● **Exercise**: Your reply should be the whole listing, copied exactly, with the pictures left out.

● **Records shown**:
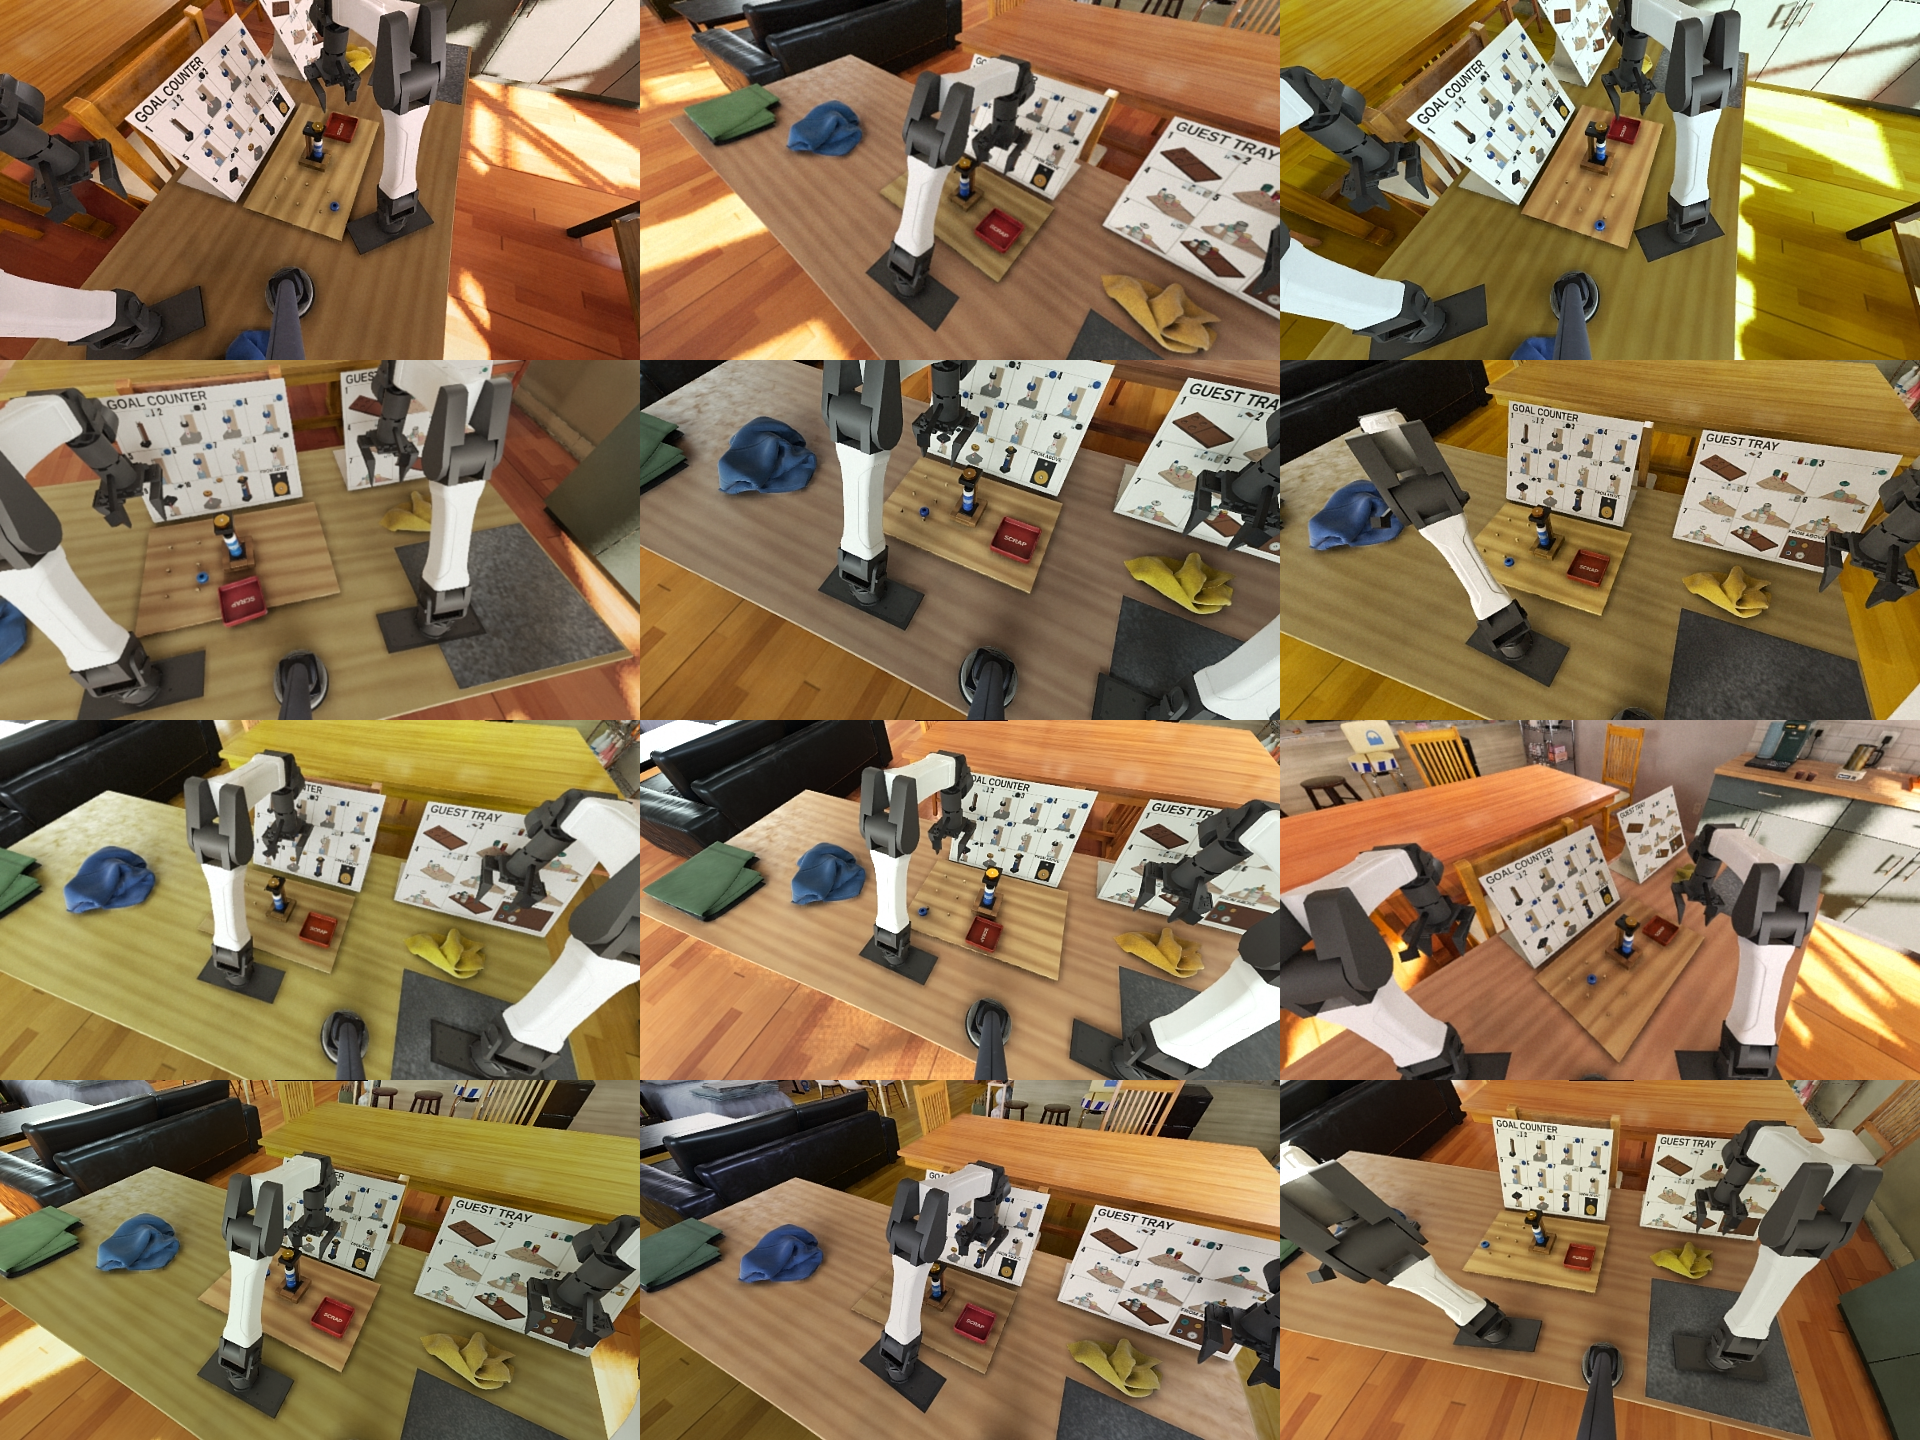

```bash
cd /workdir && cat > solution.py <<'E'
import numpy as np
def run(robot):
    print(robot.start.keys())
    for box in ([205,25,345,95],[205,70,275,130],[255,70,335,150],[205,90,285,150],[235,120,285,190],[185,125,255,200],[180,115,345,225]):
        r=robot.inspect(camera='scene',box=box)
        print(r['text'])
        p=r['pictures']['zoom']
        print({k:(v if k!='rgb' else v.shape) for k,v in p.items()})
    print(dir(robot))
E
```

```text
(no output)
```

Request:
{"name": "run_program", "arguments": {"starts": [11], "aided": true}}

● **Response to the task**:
```bash
cd /workdir && cat > solution.py <<'E'
import numpy as np
def run(robot):
    print(robot.start.keys())
    for box in ([205,25,345,95],[205,70,275,130],[255,70,335,150],[205,90,285,150],[235,120,285,190],[185,125,255,200],[180,115,345,225]):
        r=robot.inspect(camera='scene',box=box)
        print(r['text'])
        p=r['pictures']['zoom']
        print({k:(v if k!='rgb' else v.shape) for k,v in p.items()})
    print(dir(robot))
E
```

```text
(no output)
```

Request:
{"name": "run_program", "arguments": {"starts": [11], "aided": true}}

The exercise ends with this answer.